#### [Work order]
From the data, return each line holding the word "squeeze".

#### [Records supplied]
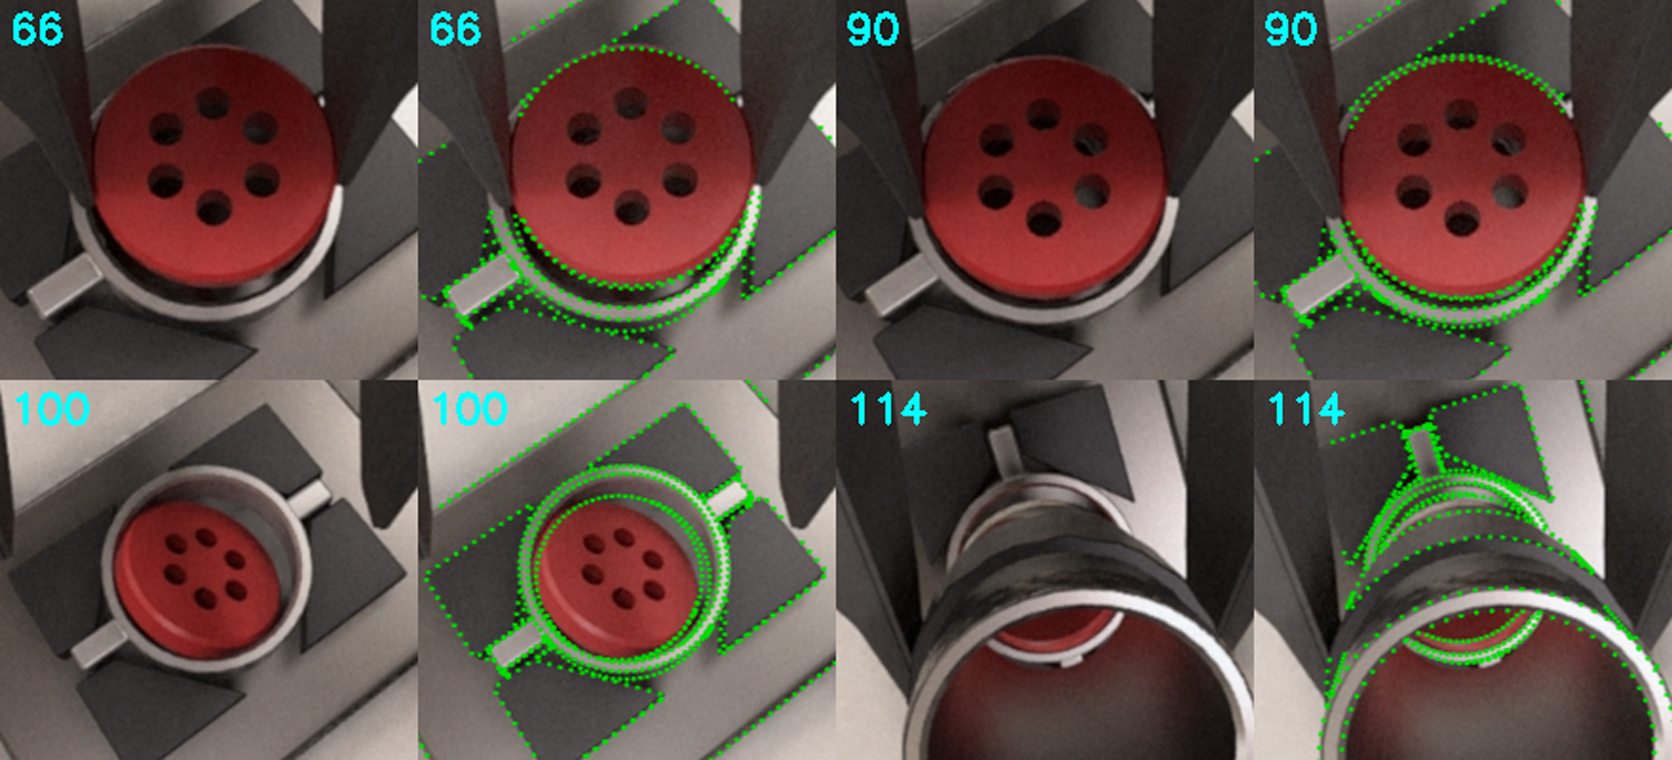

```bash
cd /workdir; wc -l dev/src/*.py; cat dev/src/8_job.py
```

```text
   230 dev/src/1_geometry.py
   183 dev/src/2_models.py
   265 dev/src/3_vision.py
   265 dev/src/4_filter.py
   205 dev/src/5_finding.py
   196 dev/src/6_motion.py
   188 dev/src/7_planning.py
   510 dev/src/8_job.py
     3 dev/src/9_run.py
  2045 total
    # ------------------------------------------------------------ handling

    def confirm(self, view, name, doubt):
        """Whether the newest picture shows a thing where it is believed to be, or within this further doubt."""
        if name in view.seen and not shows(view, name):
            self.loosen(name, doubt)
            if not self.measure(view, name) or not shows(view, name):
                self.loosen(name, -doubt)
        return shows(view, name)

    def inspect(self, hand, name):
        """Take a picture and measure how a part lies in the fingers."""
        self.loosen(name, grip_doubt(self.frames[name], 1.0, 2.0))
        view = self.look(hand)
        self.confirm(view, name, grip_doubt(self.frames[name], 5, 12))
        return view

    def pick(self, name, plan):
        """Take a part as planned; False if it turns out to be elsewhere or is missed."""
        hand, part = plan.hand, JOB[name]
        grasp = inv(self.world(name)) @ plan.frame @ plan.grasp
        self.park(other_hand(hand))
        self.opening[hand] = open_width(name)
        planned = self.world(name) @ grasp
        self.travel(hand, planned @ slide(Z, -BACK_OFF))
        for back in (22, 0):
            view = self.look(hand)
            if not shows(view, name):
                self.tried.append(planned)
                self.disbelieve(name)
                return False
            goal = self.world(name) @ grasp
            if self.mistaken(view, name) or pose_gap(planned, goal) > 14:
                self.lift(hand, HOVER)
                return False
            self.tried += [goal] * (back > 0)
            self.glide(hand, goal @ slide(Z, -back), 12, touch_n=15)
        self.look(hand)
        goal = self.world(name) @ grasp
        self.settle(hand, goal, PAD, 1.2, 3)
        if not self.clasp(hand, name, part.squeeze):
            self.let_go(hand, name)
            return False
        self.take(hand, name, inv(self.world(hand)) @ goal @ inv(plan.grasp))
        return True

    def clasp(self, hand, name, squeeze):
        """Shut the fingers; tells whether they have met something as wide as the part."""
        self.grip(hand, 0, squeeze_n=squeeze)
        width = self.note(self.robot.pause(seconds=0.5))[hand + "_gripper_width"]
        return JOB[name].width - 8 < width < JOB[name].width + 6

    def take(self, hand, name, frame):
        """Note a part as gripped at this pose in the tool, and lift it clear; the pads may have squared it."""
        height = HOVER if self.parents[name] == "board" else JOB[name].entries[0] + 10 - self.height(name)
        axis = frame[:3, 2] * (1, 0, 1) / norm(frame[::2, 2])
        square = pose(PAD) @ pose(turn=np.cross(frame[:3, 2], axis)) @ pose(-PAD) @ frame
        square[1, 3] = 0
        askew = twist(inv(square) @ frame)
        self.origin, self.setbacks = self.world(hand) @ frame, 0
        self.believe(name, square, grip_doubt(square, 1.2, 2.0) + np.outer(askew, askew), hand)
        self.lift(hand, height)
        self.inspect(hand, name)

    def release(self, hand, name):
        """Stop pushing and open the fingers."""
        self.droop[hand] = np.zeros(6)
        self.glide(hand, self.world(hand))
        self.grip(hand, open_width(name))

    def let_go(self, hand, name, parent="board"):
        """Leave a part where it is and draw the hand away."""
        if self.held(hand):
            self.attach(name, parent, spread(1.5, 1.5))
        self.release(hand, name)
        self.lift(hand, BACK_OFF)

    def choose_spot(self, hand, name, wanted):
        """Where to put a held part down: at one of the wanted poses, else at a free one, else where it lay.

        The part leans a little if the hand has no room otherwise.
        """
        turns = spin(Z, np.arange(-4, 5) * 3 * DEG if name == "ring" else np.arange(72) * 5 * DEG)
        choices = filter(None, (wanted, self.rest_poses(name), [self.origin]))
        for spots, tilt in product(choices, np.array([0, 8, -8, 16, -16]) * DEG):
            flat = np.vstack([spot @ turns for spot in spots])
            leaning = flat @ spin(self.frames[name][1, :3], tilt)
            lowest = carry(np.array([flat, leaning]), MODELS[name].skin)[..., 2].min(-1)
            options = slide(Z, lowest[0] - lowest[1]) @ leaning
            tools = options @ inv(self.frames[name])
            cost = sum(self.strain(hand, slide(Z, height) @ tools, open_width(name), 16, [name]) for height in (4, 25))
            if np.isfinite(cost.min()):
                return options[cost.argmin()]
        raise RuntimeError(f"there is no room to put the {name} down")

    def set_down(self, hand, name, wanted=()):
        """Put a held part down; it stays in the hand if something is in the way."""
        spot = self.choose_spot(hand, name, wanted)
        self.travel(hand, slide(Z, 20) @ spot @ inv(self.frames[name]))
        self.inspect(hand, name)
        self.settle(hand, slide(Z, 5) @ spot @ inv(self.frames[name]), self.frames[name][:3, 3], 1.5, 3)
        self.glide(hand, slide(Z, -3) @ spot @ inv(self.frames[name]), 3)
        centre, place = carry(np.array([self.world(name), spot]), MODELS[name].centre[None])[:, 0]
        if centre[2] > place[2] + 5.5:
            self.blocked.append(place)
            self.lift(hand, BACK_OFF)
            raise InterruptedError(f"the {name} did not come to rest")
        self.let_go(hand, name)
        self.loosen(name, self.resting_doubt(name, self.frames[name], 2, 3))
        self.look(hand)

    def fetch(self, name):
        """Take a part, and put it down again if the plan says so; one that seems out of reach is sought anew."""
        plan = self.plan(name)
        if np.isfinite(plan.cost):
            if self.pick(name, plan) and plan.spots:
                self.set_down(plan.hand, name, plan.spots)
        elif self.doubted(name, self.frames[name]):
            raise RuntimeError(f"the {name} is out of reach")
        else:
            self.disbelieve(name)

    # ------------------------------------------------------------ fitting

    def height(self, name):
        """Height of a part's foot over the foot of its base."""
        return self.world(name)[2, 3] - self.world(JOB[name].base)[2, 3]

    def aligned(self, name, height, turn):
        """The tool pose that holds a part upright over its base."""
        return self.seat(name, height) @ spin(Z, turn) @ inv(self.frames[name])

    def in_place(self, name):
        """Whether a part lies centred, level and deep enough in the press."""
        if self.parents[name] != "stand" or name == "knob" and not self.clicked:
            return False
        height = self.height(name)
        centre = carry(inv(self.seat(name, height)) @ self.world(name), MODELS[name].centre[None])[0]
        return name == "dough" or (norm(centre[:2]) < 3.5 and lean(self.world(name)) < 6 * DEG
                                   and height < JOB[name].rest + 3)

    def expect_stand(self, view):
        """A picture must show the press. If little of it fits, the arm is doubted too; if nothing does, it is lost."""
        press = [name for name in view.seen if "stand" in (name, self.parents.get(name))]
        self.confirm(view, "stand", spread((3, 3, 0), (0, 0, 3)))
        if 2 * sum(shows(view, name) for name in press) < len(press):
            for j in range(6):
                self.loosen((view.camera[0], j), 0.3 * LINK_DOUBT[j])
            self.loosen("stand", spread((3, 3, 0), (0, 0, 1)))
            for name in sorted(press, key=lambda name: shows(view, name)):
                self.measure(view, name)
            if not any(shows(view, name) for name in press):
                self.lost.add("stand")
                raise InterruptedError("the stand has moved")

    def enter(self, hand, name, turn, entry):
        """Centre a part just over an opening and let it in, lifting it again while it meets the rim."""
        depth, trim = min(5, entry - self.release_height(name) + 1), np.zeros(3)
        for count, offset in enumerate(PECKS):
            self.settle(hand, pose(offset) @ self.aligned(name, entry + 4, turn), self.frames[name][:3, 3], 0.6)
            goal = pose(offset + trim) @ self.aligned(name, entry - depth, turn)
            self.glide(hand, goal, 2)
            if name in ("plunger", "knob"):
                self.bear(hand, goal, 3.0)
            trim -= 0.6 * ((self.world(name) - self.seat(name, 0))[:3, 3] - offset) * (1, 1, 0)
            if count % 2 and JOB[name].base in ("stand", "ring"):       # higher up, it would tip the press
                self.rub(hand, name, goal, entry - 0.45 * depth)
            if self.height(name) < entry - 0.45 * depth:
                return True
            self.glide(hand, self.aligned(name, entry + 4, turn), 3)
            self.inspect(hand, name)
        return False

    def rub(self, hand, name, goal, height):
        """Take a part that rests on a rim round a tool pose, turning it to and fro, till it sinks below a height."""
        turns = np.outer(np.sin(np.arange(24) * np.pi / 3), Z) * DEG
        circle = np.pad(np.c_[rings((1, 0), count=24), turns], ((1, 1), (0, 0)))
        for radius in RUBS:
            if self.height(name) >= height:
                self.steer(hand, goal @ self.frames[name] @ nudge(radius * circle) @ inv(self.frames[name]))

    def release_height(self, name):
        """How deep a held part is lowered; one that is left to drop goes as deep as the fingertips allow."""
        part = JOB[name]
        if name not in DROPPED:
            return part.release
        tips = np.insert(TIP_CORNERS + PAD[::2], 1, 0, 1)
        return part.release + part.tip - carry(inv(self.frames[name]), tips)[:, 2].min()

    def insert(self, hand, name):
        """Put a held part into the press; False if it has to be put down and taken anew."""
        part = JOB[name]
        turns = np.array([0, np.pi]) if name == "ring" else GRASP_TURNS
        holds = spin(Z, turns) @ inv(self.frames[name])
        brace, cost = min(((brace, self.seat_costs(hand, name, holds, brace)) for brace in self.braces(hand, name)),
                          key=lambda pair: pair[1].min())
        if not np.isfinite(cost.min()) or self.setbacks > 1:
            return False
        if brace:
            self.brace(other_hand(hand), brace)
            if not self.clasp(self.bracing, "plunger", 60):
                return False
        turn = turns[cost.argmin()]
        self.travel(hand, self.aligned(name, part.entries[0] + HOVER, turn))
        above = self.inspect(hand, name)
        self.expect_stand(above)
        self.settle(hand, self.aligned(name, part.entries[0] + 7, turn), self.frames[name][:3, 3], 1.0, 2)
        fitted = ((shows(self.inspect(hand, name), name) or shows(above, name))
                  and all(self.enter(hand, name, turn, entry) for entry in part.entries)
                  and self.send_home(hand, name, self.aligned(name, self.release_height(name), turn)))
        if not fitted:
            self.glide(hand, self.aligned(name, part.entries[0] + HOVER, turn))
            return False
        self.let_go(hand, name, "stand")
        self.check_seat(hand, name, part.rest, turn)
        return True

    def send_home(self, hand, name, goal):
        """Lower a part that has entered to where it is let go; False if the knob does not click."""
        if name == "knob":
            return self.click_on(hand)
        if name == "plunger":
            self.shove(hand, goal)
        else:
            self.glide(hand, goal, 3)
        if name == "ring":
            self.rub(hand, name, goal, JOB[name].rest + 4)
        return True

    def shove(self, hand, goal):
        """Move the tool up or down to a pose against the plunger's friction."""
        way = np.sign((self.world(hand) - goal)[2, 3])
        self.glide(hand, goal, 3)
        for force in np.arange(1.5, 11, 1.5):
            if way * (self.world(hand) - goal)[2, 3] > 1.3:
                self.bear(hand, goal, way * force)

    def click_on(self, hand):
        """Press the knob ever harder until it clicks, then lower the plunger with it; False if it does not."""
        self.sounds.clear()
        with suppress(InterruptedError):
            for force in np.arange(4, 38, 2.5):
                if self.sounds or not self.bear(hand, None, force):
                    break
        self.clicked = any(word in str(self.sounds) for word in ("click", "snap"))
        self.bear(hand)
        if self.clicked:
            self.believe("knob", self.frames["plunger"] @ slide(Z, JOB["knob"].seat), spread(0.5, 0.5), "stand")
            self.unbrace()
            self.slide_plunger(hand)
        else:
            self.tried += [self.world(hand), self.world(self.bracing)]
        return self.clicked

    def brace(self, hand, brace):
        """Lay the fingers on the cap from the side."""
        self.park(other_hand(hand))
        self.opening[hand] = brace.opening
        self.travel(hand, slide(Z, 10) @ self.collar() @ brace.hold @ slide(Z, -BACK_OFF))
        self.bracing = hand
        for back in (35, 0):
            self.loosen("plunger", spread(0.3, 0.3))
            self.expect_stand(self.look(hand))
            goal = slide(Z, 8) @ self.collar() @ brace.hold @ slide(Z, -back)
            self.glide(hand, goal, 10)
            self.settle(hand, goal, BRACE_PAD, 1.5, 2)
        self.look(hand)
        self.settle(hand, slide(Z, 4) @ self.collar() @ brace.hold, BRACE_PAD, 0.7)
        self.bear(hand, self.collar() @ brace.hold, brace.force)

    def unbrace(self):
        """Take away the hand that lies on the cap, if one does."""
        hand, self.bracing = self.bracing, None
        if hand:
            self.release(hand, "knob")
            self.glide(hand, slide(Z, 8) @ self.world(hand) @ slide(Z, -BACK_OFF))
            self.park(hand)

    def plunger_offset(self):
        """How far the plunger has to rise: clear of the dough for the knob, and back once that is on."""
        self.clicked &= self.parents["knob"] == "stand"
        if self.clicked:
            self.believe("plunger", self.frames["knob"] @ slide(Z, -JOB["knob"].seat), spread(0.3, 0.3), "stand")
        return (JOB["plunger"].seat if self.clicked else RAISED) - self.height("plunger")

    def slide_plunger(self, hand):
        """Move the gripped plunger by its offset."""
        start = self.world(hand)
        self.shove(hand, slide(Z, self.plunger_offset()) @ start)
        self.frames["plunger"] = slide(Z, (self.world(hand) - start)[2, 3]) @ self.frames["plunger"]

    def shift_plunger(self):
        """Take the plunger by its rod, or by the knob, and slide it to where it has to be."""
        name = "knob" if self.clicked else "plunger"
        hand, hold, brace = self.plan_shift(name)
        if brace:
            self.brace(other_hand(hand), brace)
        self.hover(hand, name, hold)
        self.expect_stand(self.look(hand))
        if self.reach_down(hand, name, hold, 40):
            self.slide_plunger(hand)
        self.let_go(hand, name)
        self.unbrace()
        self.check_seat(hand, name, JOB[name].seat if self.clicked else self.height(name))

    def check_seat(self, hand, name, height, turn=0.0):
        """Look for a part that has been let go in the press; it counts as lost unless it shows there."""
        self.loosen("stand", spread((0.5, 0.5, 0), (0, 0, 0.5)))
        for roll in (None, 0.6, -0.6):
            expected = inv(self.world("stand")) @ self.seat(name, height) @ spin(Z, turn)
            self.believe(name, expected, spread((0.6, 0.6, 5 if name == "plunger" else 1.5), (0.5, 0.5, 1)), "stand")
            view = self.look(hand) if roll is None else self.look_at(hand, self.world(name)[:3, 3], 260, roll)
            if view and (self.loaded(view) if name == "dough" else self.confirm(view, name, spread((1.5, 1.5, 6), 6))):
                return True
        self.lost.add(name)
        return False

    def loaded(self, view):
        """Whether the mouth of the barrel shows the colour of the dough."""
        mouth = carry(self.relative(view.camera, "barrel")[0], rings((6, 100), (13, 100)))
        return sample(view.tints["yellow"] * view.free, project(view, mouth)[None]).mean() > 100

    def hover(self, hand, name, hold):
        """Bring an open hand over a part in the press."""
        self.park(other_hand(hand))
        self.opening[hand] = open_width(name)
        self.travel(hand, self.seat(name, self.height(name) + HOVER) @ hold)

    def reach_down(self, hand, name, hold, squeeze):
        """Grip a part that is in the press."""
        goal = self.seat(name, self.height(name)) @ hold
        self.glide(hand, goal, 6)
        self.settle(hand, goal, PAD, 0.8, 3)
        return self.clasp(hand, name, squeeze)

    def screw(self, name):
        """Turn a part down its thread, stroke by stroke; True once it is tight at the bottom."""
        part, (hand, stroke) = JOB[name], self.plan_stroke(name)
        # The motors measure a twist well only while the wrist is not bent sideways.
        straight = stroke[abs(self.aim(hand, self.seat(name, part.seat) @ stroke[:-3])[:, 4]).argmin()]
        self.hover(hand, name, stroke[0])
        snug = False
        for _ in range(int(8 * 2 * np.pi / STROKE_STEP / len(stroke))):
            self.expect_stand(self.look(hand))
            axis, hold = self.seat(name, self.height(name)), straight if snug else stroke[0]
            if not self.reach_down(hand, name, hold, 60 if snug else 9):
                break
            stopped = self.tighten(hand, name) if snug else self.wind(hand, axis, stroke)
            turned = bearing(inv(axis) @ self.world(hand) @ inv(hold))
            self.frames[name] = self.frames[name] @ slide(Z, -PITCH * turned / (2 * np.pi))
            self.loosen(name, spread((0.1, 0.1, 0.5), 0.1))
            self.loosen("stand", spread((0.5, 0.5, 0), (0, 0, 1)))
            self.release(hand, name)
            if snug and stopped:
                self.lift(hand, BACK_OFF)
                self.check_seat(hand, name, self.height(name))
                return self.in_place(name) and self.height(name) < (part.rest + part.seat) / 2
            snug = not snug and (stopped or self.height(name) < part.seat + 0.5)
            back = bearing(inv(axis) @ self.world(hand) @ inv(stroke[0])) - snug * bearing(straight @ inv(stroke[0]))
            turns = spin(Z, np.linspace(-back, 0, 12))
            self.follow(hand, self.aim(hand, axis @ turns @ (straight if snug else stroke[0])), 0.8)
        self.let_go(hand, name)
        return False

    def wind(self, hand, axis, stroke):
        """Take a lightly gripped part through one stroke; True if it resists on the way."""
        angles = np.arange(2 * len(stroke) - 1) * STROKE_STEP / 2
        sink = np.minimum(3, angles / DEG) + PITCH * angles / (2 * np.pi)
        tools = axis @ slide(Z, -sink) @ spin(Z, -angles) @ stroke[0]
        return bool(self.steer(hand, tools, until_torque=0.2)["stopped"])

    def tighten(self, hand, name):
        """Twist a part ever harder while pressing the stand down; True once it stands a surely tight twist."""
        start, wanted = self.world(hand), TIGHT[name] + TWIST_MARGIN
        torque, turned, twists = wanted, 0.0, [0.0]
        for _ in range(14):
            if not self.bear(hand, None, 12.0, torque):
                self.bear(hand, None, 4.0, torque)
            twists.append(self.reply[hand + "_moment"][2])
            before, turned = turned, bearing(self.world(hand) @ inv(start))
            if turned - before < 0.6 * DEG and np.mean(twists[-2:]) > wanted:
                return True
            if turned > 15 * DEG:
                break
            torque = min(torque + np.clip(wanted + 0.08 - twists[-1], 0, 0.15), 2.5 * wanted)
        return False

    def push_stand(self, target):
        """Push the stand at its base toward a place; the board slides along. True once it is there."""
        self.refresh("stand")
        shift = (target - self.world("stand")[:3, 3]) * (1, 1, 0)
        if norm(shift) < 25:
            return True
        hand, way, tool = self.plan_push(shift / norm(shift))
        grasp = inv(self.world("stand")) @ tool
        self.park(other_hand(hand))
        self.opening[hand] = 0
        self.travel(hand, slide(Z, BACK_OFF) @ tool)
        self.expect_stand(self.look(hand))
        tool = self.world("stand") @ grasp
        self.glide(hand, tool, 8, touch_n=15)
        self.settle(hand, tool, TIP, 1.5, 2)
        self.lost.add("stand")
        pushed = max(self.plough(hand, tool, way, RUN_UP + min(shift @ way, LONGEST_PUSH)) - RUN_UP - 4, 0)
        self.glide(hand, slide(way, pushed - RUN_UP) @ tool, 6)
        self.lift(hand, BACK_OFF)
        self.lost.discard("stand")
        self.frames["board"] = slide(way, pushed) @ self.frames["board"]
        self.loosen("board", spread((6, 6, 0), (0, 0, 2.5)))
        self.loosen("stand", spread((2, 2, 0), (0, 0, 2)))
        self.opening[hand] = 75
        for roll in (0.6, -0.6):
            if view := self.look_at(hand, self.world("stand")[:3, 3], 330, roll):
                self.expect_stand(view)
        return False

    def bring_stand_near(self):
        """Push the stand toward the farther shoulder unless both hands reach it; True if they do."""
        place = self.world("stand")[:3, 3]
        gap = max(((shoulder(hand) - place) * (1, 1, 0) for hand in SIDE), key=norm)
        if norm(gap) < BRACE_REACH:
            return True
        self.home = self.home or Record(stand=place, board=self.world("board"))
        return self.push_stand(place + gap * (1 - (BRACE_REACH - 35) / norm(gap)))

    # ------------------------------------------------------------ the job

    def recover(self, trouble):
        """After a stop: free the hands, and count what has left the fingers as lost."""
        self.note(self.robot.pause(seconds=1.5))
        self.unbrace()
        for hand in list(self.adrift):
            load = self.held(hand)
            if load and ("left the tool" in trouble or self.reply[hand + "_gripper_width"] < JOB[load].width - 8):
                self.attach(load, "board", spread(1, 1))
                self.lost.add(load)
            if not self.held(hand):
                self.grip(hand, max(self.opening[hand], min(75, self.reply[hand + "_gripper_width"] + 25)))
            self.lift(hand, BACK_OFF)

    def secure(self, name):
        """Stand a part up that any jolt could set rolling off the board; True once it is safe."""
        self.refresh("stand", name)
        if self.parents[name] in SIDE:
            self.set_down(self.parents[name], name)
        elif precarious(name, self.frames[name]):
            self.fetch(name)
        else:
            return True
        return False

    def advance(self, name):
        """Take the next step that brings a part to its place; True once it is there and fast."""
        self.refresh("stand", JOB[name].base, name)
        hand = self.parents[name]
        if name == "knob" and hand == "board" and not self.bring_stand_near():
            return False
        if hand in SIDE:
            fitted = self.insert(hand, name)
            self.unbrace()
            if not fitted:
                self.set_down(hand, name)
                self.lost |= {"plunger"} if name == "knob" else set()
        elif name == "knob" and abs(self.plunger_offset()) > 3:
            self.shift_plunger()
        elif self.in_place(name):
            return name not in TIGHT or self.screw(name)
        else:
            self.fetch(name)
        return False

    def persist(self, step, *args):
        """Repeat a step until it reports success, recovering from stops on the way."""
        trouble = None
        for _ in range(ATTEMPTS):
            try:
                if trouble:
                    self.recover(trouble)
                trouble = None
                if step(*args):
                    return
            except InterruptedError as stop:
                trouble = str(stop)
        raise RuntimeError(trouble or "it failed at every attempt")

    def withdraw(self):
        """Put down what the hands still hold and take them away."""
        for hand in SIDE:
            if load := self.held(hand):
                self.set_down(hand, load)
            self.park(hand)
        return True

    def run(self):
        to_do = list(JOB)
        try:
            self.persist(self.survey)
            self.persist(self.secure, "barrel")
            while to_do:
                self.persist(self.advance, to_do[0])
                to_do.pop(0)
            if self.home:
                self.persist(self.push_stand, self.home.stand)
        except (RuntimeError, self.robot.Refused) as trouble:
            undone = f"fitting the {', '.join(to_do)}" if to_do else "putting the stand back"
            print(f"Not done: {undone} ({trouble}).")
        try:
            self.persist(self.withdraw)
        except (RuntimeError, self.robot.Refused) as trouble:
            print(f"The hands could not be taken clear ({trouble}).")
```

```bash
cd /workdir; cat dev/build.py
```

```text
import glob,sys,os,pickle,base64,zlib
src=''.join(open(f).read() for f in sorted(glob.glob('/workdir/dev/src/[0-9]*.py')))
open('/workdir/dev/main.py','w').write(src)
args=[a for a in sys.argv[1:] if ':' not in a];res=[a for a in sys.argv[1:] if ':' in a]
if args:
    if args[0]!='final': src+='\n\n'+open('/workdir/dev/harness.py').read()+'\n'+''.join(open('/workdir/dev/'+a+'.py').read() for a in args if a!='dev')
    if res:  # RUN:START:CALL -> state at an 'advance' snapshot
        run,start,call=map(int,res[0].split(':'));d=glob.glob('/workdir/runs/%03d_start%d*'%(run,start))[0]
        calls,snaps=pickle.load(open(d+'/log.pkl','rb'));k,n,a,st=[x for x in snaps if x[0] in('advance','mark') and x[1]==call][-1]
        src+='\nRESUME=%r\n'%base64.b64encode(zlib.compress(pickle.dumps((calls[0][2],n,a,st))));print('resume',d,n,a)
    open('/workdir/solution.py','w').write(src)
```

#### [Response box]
        if not self.clasp(hand, name, part.squeeze):
    def clasp(self, hand, name, squeeze):
        self.grip(hand, 0, squeeze_n=squeeze)
    def reach_down(self, hand, name, hold, squeeze):
        return self.clasp(hand, name, squeeze)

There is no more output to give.